If you are looking for the top 5% of ranked stocks ranked against the global universe then it’s better to use the ‘global’ StockRank.
It is worth noting here that some recent academic research has shown that factor investing works better when done regionally, than when done globally. So for our own investing, we are more likely to use the local or regional StockRanks even if screening globally. But each to their own of course !

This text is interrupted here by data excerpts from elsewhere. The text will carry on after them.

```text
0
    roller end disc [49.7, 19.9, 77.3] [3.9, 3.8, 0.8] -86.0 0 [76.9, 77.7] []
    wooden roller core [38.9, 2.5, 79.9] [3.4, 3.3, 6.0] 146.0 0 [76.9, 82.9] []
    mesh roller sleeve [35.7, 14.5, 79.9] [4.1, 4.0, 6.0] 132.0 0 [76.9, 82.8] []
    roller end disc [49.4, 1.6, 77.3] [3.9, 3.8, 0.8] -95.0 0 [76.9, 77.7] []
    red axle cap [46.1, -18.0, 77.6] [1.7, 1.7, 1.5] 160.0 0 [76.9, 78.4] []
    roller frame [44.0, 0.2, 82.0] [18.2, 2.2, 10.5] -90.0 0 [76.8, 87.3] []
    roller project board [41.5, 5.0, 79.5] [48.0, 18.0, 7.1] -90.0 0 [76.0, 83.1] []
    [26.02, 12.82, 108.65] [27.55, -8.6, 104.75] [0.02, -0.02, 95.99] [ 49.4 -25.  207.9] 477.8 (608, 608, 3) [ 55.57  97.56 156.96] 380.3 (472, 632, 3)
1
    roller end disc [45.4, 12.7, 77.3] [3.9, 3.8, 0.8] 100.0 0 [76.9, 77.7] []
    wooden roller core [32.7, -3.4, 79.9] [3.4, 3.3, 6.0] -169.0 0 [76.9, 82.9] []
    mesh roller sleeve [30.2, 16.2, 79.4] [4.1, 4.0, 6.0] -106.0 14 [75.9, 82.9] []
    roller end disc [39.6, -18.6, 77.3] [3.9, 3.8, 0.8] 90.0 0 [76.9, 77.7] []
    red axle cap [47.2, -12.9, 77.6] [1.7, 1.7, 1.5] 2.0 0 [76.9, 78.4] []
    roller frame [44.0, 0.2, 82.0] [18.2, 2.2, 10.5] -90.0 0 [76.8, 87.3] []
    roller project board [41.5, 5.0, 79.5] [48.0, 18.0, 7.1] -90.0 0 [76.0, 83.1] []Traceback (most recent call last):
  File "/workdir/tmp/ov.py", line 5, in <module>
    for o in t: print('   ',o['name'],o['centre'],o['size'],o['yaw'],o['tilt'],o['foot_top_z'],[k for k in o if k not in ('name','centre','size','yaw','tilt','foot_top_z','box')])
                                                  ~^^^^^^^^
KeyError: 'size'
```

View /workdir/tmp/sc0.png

How it works: Technical Details…
A local rank does not however necessarily mean just relative to a single exchange or country. Our decision as to whether or not to group local countries together was influenced by three primary factors:
Market size - to ensure small countries were not ranked alone, but as satellites within larger sets. It doesn’t make sense to create a percentile rank for stock markets as small as Luxembourg, or as small as the Netherlands with just 130 stocks. We have aimed to maintain between 1,000 and 3,500 stocks within each local ranking set to ensure that percentile rankings are meaningful and more likely to be effective.
Market Classification - using developmental data from the World Bank and other public sources to ensure only close and coupled economies are grouped together. There is always some judgement used in drawing sensible boundaries.
Geographic proximity - Given that most investors are familiar with nearby economies, it makes sense to rank stocks within close regional sets.
After much research we settled on the following ranking hierarchy (global, regional, and local ranking sets) across geographies:
Global (comprising 4 regions so far)
Region 1: North America (2 local ranking sets)
United States
Canada Region 2:
Europe (7 local ranking sets)
Northern Europe (Iceland, Norway, Sweden, Finland, Denmark)
British Isles (UK & Ireland)
Western Europe (France, Belgium, Netherlands, Luxembourg)
Central Europe (Germany, Switzerland, Austria)
Southern Europe (Spain, Portugal, Italy, Greece)
Central Eastern Europe (Poland, Hungary, Romania, Czech Republic, Slovakia, Latvia, Lithuania, Estonia)
South Eastern Europe (Bulgaria, Croatia, Slovenia, Cyprus, Bosnia, Macedonia, Serbia)
Region 3: Asia (3 local ranking sets)
Japan
Asian Tigers (Hong Kong, Singapore, Taiwan, Korea)
India Region 4: Australasia (1 local ranking set)
Australasia (Australia, New Zealand)
As we add more markets to Stockopedia - both in these regions and in new regions including Africa, Middle East and South America - these sets may be liable to change.